Got a couple cornish hens on deck for roasting tomorrow. I've stuffed birds in the past with citrus, herbs, celery, etc, but the flavor has never come out. Frankly, I think its a waste of money and more of a presentation thing. Seasoning the outside is more important imo. Happy New Years and cheers to a better 2021!
I found ground pasture raised venison from New Zealand in the grocery store. Fucking delicious. I'll take this over beef any day.
What kind of deer? And how much per lb.
I'm mostly abstaining from meats, dairy, fish, etc. for health reasons, but in the store this evening, they had really plump little marbled lamb chops, and they'd knocked $2/lb off, so they were only $4.99/lb.
Had to score them, but they're for another day, when I suspect I'll do a light curry sauce, with veggies, sear the chops first, then make sure they are submerged in the 'sauce' and veggies, and simmer them for a bit. Perhaps have some with some dried garbanzos/rams' heads, soaked, boiled, drained, and lightly seasoned.
For tonight, it was vegan lentils in a chili and curry sauce. Very tasty, someone else made it, it was hot, and thereby suited the bill quite nicely.
I threw out the package, so I'm not sure what kind of deer it was, but it was only $7.99, on sale for $6.99 - - much cheaper than what I pay for the ground bison. I've had wild venison many times, so I'm no stranger to the flavor and this stuff impressed me. 95% lean with no hormones or antibiotics.
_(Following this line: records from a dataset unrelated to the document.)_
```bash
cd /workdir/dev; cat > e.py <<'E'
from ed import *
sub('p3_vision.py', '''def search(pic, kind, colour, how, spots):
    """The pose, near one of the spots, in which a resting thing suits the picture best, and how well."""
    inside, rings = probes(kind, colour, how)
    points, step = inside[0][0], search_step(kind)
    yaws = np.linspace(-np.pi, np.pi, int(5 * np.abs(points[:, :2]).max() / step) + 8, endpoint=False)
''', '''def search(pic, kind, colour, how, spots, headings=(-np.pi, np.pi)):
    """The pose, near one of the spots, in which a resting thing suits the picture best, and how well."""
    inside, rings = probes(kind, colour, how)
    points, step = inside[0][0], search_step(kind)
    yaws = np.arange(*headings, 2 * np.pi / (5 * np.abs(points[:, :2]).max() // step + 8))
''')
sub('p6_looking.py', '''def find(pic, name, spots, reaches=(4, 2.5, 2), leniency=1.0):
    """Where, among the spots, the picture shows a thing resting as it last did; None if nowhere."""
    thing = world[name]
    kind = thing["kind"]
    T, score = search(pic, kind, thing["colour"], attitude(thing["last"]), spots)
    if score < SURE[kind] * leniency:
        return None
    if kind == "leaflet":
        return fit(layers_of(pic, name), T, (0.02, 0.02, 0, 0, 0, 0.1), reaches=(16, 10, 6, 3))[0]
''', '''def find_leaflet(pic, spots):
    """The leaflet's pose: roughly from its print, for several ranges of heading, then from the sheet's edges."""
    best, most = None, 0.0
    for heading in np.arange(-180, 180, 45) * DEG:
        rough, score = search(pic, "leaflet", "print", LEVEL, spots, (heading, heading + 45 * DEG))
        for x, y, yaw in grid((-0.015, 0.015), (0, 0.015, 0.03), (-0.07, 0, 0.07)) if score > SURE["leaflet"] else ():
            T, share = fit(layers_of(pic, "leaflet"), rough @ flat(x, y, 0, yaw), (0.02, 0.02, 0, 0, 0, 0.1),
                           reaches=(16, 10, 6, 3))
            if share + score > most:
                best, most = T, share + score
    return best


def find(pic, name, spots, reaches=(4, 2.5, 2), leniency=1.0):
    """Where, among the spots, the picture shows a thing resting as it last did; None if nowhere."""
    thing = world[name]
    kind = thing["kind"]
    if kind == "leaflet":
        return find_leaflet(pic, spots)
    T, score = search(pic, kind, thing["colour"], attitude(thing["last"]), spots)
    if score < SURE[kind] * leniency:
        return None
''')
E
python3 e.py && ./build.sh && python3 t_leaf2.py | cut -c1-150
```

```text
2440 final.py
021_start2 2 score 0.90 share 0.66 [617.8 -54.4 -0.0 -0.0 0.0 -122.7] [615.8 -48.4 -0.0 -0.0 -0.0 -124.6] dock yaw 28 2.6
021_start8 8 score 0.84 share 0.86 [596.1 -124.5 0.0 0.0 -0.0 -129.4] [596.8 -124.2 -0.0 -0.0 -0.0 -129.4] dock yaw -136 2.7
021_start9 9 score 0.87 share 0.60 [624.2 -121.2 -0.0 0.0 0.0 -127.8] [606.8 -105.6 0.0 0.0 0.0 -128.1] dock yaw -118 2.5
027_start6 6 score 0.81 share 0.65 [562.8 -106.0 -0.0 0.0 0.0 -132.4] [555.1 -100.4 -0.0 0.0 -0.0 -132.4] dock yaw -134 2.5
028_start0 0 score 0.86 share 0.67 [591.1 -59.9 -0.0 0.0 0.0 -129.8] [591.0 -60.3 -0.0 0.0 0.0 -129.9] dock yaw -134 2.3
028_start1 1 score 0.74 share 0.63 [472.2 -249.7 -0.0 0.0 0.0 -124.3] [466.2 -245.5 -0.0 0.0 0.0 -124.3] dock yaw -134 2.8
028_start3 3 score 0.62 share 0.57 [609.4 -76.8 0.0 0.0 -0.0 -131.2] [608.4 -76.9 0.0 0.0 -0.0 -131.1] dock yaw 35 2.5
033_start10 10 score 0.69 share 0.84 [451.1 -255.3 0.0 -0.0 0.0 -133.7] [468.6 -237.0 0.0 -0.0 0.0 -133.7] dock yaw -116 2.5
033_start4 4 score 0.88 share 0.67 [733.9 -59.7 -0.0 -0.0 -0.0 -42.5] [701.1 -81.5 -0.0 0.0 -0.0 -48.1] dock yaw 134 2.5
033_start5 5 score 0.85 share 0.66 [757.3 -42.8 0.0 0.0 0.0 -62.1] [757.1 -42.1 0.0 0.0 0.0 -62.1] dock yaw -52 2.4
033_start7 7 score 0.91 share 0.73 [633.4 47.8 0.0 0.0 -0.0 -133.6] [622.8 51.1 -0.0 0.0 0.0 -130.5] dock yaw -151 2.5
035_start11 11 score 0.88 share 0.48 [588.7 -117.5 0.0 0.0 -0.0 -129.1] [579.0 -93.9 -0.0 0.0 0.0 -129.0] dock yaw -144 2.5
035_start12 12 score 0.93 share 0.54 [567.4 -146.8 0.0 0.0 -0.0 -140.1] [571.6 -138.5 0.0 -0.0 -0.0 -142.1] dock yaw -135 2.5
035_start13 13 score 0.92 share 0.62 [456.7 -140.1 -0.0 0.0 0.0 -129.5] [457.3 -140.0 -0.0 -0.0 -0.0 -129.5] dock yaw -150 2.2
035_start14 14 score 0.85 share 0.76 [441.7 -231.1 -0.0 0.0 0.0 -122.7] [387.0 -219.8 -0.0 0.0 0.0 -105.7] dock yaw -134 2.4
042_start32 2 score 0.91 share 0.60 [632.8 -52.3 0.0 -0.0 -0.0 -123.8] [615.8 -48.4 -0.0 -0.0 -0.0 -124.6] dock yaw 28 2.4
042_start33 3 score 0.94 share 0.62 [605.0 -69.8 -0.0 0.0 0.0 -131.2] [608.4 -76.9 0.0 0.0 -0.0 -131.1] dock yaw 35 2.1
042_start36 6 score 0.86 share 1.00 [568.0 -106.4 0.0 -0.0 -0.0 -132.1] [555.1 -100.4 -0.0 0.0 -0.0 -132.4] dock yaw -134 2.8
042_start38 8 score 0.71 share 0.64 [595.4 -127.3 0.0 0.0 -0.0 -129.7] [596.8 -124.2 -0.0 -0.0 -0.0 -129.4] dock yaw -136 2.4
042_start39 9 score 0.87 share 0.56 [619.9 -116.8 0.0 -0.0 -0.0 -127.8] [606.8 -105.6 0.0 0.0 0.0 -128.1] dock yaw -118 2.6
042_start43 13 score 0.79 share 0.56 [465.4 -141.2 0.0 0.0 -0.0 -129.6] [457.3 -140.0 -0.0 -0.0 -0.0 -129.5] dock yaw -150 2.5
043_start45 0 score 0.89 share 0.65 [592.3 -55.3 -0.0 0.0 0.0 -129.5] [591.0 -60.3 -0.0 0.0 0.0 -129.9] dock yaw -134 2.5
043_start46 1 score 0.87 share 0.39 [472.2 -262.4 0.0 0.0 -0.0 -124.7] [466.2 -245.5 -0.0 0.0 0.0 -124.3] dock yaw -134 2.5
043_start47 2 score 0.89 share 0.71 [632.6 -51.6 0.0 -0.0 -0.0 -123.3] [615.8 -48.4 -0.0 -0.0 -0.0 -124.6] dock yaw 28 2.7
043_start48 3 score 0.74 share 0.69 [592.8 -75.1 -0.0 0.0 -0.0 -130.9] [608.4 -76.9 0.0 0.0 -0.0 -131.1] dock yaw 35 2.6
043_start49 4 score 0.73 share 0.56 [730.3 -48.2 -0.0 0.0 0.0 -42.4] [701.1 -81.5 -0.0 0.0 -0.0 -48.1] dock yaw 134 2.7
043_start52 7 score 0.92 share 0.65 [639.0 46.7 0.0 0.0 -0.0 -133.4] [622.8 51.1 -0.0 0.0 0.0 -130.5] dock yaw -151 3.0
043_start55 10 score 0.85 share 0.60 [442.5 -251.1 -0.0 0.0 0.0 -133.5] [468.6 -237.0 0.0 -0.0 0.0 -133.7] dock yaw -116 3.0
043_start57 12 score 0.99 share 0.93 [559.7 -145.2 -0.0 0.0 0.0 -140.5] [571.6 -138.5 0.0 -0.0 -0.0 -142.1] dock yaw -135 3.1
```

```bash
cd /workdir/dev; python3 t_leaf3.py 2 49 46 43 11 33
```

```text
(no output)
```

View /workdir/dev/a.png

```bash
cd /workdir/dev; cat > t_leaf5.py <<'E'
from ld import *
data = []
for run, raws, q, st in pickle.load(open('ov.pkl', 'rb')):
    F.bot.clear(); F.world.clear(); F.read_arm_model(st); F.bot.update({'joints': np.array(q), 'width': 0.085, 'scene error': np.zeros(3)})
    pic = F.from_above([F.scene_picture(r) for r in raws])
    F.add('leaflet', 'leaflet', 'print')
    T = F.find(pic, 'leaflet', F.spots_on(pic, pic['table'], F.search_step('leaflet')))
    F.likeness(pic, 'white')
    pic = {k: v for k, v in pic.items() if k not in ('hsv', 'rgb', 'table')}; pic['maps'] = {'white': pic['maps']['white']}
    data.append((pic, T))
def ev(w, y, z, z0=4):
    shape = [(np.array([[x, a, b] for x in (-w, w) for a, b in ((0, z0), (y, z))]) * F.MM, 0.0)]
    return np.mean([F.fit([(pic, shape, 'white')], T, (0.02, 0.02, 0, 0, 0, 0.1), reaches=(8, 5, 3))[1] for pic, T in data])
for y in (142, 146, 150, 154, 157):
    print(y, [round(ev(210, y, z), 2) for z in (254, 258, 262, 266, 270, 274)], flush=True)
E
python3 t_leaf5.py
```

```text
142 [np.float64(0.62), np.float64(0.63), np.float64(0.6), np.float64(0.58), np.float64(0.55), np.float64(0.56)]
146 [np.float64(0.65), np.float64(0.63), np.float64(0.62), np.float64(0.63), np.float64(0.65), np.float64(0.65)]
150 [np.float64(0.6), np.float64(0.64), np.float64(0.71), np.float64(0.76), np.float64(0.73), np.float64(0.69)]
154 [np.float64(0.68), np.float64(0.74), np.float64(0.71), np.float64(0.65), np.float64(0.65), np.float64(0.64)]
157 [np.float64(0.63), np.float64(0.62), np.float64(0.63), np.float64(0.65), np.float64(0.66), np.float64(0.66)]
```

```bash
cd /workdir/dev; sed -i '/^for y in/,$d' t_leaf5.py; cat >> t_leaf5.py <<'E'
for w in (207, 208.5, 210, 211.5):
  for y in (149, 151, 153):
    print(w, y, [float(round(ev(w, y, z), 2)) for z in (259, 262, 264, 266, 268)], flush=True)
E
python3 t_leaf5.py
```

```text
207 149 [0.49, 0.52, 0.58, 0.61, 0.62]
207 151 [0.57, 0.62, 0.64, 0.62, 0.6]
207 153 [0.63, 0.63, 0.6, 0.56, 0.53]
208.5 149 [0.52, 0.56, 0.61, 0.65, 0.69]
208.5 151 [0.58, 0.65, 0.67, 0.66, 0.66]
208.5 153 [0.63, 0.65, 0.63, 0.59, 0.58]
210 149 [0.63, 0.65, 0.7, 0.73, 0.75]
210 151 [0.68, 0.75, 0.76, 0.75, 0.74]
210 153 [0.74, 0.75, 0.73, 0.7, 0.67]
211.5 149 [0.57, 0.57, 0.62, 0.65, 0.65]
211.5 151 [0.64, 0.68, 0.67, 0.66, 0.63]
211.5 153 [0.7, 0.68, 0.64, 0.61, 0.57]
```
Gotta love the lamb. We had a leg on x-mas and I'm still thinking about it. And good for you for drastically reducing your meat intake. As someone who has had to make sacrifices in the food department for health reasons, I know it can be tough. Even though I quit plant based, I still try to include as much fiber as possible because its good for the gut! Fuck, I never thought eating could be so complicated lol.